J’aimerais vous inviter du fond de mon cœur à considérer que cet incendie correspond à ce qu’on appelle communément « la nuit noire de l’Âme », ce passage difficile durant lequel le sens que nous avons donné à notre vie et la direction que nous avons prise pour l’accomplir ne tiennent plus et tout semble perdu. De la même façon que le feu de forêt semble être une force dévastatrice qui détruit tout sur son passage, cette nuit noire donne, elle aussi, l’impression d’une destruction massive de tous nos repères identitaires.

Or, se pourrait-il que, loin d’être un désastre, cette nuit noire de l’Âme soit en fait le processus par lequel la coquille très dure de notre identité mentale commence à s’effriter et à se fendre? Cette remise en question du sens que nous avons donné à notre vie n’est-elle pas le processus même par lequel nous déblayons le chemin vers l’émergence d’une nouvelle vision de nous-mêmes? Bref, cette nuit noire est-elle – tout comme l’est le feu de forêt qui fait se fendre la coquille de certaines graines – la condition de notre libération des constructions mentales qui nous enferment dans une carapace de peur?

Ce feu intérieur, ce tison de l’Âme qui cherche à s’éveiller et à percevoir sa divinité, consume tout ce qui limite l’expansion de la conscience. Son élément déclencheur est la souffrance qui, du point de vue alchimique, se consume et se transforme en un moteur qui nous propulse vers notre libération intérieure, vers une compréhension toujours plus étendue de notre être, de notre rôle et de notre place dans la grande aventure collective de la vie, ce grand rêve dans lequel nous habitons des corps et portons des histoires.

Oui, c’est la fin d’un monde, celui des « petites histoires » dont nous avons hérité et que nous avons portées, parfois avec grande fierté et, d’autres fois, avec honte et culpabilité.

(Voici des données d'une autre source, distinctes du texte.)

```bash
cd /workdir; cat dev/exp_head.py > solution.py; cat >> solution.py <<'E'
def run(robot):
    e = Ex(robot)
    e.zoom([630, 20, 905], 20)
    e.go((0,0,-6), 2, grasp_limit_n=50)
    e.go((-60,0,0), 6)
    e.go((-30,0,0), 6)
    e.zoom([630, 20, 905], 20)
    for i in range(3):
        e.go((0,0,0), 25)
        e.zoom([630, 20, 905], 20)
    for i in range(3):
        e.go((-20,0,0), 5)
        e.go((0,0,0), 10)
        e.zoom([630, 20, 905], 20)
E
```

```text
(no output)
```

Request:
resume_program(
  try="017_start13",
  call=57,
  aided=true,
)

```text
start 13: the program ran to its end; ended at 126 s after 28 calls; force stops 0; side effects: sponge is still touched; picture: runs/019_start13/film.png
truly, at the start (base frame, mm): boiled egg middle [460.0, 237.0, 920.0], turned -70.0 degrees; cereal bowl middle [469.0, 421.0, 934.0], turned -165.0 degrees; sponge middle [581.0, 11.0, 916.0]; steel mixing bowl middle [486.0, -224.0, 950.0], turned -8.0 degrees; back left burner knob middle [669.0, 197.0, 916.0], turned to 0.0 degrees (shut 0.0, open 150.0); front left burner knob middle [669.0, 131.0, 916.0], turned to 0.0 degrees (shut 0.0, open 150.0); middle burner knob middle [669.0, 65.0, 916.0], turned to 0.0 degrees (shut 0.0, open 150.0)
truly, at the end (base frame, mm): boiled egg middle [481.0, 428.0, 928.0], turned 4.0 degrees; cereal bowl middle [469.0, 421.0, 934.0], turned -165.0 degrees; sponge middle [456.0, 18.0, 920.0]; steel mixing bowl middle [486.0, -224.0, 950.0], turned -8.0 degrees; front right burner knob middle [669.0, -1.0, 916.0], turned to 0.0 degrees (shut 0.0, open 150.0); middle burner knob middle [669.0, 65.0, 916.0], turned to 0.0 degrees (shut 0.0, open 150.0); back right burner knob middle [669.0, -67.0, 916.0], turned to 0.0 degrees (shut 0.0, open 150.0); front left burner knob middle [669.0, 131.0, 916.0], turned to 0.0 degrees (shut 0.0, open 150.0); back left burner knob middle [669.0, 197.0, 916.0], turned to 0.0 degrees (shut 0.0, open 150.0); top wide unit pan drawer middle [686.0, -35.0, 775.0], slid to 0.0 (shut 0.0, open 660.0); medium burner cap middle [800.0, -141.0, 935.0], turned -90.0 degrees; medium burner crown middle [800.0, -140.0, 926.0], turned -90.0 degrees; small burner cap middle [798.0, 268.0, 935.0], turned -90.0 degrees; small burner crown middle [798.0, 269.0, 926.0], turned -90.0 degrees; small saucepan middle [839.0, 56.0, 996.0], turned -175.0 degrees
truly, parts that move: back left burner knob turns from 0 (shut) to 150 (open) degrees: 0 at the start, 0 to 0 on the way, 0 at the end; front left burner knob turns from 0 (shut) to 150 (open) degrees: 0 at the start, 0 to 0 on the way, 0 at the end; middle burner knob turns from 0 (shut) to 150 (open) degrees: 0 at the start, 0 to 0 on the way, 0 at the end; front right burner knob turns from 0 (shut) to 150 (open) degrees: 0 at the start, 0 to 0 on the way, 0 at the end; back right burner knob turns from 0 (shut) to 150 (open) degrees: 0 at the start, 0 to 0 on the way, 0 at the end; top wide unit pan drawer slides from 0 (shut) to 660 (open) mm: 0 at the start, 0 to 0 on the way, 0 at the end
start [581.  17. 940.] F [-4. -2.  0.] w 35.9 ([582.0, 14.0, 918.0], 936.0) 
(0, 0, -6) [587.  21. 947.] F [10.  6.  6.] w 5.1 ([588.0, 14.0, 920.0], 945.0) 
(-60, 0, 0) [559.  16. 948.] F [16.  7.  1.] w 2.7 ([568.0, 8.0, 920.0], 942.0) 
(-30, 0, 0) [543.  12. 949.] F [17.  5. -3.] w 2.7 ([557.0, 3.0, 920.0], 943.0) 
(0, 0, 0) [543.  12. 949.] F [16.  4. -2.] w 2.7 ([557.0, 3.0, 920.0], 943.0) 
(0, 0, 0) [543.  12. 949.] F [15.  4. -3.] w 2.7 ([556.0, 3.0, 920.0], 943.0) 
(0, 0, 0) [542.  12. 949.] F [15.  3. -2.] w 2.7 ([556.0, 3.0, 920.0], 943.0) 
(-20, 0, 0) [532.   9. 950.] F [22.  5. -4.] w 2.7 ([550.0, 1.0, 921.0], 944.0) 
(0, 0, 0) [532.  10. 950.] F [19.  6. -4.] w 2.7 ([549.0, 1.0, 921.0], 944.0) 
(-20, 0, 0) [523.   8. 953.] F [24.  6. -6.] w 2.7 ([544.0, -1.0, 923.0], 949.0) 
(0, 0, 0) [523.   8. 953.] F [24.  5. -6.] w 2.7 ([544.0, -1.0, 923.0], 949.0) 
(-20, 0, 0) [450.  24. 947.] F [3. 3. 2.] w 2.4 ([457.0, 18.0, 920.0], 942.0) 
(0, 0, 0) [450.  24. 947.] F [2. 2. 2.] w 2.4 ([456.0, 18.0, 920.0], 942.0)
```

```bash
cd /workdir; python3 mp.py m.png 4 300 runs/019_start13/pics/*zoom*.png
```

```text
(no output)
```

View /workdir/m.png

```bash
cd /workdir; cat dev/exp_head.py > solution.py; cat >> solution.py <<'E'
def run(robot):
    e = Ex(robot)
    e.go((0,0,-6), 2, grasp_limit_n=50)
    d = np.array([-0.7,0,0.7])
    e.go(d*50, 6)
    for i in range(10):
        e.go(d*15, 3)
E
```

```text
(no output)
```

Mais toute fin est un début : la mort de ce que nous pensions être fait partie du cheminement qui nous mène vers la rencontre de ce que nous sommes vraiment. Permettre au passé de mourir aux histoires de peur de périr, à la souffrance de s’évanouir, c’est s’ouvrir à une nouvelle histoire pleine de gloire.

Quelle gloire? Celle de l’Âme qui s’éveille et qui se rappelle qu’elle est majestueuse et lumineuse. Celle de l’Être qui réalise sa nature et ressent sa plénitude. Celle de la rencontre amoureuse entre l’Âme et l’Être, entre le cœur sacré et l’esprit saint. C’est la manifestation glorieuse du printemps éternel de l’Âme qui s’est éveillée et qui contemple avec émerveillement et joie l’Être qu’elle est vraiment.

La graine dont la coquille a été fendue pendant la nuit noire de l’Âme peut maintenant germer dans l’amour du cœur conscient, planter ses racines dans les profondeurs du corps et faire monter ses branches et ses bourgeons vers la gorge et la tête. Le mental, maintenant nourri d’une nouvelle énergie expansive, découvre aussi ce printemps spirituel parce que des milliers de fleurs à pétales de toutes sortes de couleurs ne cessent d’y fleurir et de s’y épanouir.

La prochaine fois que vous aurez l’impression de vivre une nuit noire de l’Âme, rappelez-vous que c’est la coquille qui empêche la graine de germer dans votre cœur conscient qui est en train de se fendre. La plus belle chose que vous puissiez vous offrir dans de tels moments est un bouquet de fleurs, car cela vous rappellera ce qui se passe vraiment en vous : la floraison de votre Être profond, la grande réunion de toutes vos dimensions!